Honest question: do you think this could improve with practice? Or does the ggplot workflow necessarily makes it all slower?

[–] [email protected] 22 points 4 days ago (1 children)

It absolutely improves with practice, and once you have settled on an aesthetic you like you can simply reuse the code, e.g. store all your color/line properties in a variable and just update each figure with that variable

My thesis had something like 30 figures, and at multiple points I had to do things like "put these all on a log scale instead" or "whoops, data on row 143,827 looks like it was transcribed wrong, need to fix it"

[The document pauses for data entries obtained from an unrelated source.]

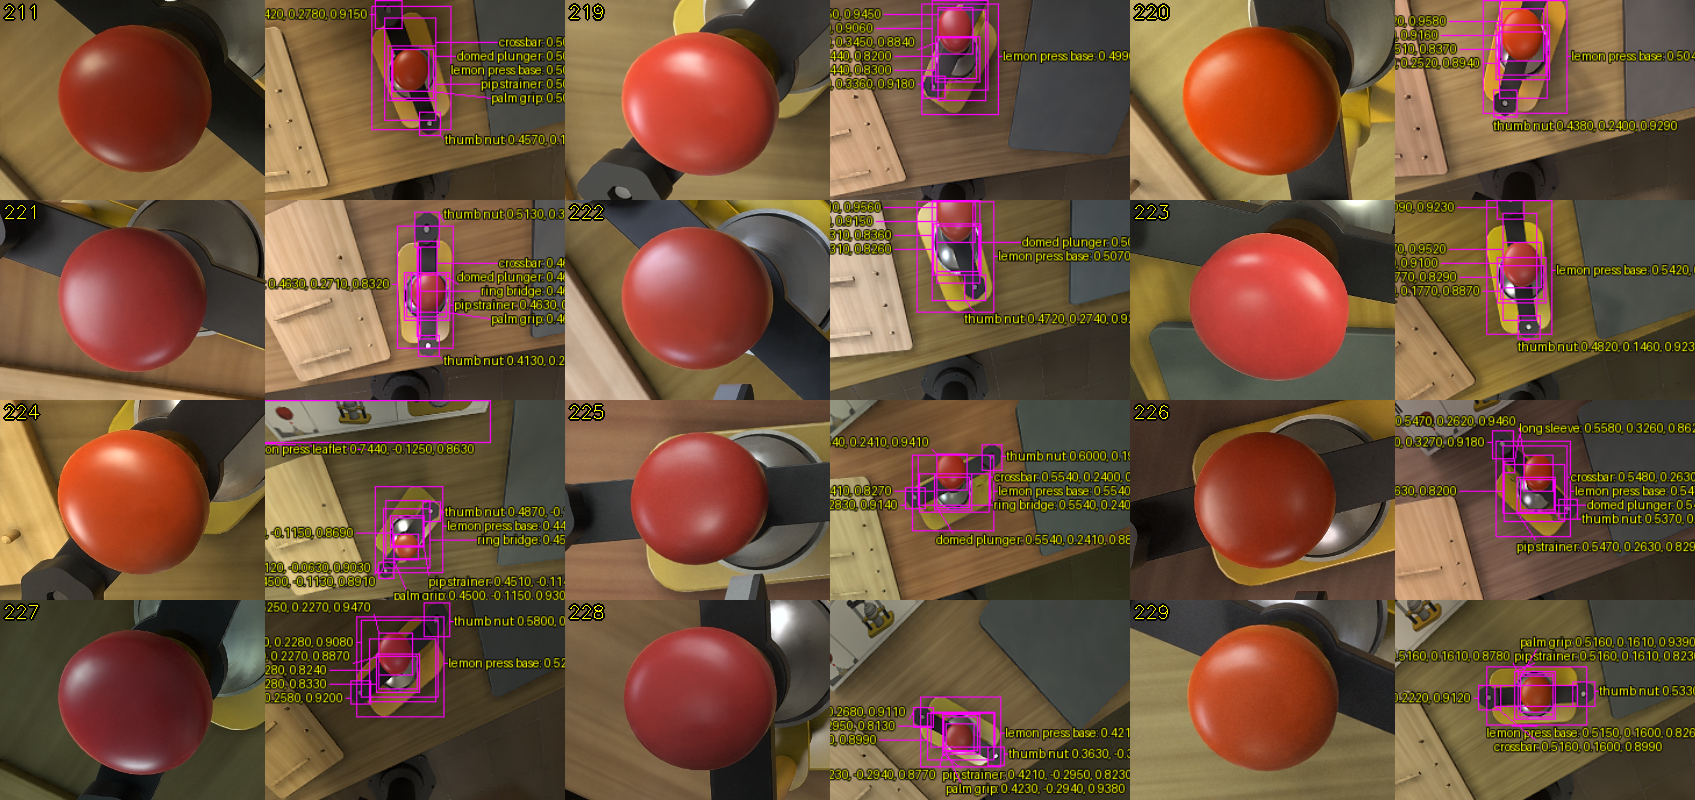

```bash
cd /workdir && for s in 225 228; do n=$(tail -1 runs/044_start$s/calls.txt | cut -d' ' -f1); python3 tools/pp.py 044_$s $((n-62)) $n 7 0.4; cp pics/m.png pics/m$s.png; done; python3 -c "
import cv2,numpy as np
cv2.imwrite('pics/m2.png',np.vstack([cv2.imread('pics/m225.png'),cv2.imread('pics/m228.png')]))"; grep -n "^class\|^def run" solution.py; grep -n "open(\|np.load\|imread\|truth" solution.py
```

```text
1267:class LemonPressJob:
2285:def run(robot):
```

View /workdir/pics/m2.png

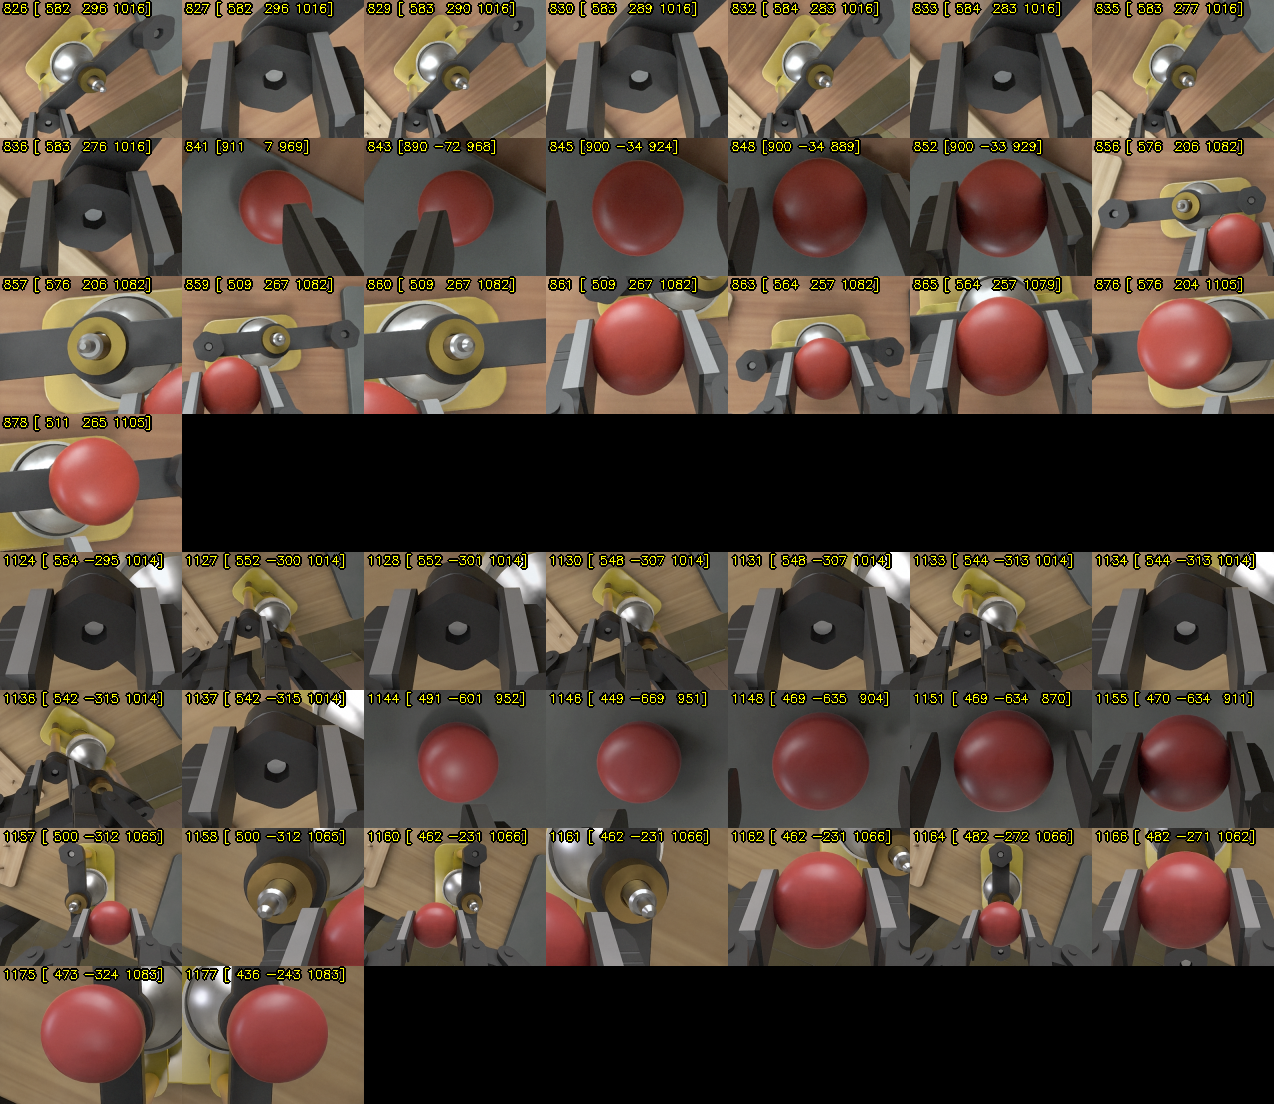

While setting everything up in ggplot took a couple hours, making those changes to 30 figures in ggplot took seconds, whereas it would have taken a monumental amount of time to do manually in excel

[–] [email protected] 1 points 2 days ago

Thanks for the reply! So Excel maybe is not as fast as the meme would suggest, I suppose.

[–] [email protected] 11 points 4 days ago* (last edited 4 days ago) (1 children)

Once you have figured it out, it's actually a nice workflow. Don't get me wrong, when I'm not publishing a paper, I quickly forget all commands, my whole setup etc. and start from scratch, cursing a lot and retracing my steps in the history, basically re-learning the framework. I'd still never move away from ggplot2.

[–] [email protected] 1 points 2 days ago

I agree with you. I love ggplot2. And I'm good at it. So it's my software of choice when doing data analysis and when making graphs.

However, I understand that there's an upfront cost to pay to use it: learning to code, tidying data, etc..

And beyond that, I don't really do data analysis with spreadsheet software like Excel or LibreCalc. So I don't know if a proficient LibreCalc user would be able to compete with a proficient ggplot2 user.